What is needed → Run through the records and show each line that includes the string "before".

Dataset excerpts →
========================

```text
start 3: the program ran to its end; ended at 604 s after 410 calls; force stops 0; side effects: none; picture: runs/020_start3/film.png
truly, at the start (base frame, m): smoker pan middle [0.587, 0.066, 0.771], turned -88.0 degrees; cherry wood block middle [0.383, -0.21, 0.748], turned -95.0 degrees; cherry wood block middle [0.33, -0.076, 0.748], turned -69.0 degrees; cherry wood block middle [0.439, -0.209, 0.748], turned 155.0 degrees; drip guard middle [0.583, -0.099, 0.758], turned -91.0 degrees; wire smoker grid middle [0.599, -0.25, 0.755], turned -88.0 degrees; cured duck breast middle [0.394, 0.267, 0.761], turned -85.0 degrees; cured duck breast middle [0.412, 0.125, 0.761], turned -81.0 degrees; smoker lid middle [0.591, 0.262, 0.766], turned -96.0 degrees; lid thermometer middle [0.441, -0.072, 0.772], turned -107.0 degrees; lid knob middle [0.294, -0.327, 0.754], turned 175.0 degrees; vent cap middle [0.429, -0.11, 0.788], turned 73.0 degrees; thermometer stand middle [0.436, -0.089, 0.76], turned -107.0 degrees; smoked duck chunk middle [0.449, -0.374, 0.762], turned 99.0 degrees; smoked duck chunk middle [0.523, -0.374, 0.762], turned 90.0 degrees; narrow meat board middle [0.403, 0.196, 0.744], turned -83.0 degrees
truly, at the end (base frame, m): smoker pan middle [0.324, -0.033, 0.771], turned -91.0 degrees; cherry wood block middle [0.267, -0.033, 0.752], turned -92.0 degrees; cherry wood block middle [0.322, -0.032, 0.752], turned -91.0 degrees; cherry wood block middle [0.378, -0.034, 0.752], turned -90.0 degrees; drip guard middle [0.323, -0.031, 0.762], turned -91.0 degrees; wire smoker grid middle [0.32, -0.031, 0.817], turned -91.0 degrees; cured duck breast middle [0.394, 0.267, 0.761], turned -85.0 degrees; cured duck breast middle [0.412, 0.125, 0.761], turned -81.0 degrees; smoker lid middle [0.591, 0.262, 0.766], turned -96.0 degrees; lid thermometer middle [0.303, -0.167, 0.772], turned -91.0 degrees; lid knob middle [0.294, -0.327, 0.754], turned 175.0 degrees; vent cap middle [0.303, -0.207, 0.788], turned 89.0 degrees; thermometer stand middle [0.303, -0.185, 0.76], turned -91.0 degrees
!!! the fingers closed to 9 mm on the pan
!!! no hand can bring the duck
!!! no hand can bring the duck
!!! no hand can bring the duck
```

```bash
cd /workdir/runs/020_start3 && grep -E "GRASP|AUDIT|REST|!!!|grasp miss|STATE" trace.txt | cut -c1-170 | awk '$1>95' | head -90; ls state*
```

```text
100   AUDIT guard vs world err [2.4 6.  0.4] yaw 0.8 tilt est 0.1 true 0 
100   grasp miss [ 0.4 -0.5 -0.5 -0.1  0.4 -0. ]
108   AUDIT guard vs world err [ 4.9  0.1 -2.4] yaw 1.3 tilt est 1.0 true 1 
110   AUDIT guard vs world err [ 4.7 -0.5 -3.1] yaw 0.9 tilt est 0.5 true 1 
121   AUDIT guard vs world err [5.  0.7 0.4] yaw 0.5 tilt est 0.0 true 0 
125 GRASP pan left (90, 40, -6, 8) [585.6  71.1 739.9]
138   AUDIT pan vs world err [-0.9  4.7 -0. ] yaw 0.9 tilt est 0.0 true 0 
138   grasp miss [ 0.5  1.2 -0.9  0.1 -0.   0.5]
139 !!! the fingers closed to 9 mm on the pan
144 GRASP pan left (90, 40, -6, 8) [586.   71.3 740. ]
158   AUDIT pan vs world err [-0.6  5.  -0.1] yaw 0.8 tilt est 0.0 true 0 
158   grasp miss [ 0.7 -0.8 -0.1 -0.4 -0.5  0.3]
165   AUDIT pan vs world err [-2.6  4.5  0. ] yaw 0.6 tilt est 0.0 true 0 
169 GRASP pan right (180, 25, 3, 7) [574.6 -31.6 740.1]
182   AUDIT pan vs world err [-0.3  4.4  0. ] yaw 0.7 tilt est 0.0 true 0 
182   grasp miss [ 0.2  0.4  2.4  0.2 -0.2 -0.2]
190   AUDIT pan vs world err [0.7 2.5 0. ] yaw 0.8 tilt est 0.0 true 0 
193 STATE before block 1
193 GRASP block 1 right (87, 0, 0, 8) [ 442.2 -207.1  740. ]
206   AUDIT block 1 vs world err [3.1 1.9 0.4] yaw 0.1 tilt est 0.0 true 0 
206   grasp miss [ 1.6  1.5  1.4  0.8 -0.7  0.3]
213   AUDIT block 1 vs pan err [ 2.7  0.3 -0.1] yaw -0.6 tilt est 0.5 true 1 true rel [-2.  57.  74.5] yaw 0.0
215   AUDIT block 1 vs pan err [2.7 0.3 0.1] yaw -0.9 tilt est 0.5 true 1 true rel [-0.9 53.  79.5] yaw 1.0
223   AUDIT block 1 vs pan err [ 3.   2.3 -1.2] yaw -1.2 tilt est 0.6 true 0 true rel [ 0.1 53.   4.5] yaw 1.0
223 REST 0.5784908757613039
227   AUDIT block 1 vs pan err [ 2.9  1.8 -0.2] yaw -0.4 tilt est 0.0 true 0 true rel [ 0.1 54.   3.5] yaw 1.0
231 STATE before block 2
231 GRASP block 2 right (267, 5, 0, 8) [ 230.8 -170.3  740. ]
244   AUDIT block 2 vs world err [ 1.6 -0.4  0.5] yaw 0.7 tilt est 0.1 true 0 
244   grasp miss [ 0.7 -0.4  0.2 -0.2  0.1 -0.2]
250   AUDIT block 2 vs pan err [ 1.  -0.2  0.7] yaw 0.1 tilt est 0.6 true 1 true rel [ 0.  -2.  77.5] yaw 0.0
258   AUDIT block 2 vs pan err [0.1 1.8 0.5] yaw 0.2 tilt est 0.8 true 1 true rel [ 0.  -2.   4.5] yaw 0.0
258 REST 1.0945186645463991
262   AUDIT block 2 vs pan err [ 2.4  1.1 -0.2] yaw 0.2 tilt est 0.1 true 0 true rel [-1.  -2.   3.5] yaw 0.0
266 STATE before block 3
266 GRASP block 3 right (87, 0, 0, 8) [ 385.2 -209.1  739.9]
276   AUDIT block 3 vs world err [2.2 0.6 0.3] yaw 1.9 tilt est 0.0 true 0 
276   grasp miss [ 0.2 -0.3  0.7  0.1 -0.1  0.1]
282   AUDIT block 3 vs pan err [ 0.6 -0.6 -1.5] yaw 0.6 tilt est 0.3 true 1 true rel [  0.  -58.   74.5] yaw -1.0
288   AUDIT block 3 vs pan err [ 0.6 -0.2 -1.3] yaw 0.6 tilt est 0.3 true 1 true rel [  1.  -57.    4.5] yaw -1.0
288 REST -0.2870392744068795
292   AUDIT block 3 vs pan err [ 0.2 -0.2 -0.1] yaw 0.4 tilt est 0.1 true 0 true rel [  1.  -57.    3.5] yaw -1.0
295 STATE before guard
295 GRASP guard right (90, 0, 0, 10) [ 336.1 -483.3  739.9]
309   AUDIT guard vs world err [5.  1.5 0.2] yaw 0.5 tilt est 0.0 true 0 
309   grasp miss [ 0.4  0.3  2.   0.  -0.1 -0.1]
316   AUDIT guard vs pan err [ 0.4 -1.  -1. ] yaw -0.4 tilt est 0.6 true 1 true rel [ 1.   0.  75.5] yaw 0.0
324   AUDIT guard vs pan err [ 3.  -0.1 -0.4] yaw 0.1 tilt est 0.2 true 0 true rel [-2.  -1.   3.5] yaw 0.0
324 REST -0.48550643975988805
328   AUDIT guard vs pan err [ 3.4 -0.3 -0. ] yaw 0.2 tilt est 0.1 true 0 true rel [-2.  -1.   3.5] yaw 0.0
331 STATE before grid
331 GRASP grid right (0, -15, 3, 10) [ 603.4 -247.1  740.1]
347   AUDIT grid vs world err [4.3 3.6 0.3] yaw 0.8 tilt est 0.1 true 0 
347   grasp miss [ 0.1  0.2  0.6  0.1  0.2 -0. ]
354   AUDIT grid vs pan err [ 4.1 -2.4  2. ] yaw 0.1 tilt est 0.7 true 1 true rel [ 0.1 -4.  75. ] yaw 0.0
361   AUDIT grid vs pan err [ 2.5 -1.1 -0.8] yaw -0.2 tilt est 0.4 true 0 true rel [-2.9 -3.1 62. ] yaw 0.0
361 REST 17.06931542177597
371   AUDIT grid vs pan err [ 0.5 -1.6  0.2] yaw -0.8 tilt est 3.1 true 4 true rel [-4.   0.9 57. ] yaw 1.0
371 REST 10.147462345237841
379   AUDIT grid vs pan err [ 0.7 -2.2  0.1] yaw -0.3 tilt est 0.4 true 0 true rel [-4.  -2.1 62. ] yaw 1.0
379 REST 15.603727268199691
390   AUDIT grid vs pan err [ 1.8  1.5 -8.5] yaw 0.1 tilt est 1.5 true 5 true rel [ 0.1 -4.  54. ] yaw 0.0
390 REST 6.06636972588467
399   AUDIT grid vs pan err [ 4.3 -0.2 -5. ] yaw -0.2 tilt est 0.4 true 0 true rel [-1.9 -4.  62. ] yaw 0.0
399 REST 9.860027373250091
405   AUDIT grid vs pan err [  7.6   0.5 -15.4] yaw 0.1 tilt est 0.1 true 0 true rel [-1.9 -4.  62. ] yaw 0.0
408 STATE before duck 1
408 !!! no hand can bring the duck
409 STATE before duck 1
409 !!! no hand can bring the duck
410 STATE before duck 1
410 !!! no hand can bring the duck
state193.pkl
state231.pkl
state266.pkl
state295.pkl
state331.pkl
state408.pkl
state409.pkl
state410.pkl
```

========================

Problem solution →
193 STATE before block 1
231 STATE before block 2
266 STATE before block 3
295 STATE before guard
331 STATE before grid
408 STATE before duck 1
409 STATE before duck 1
410 STATE before duck 1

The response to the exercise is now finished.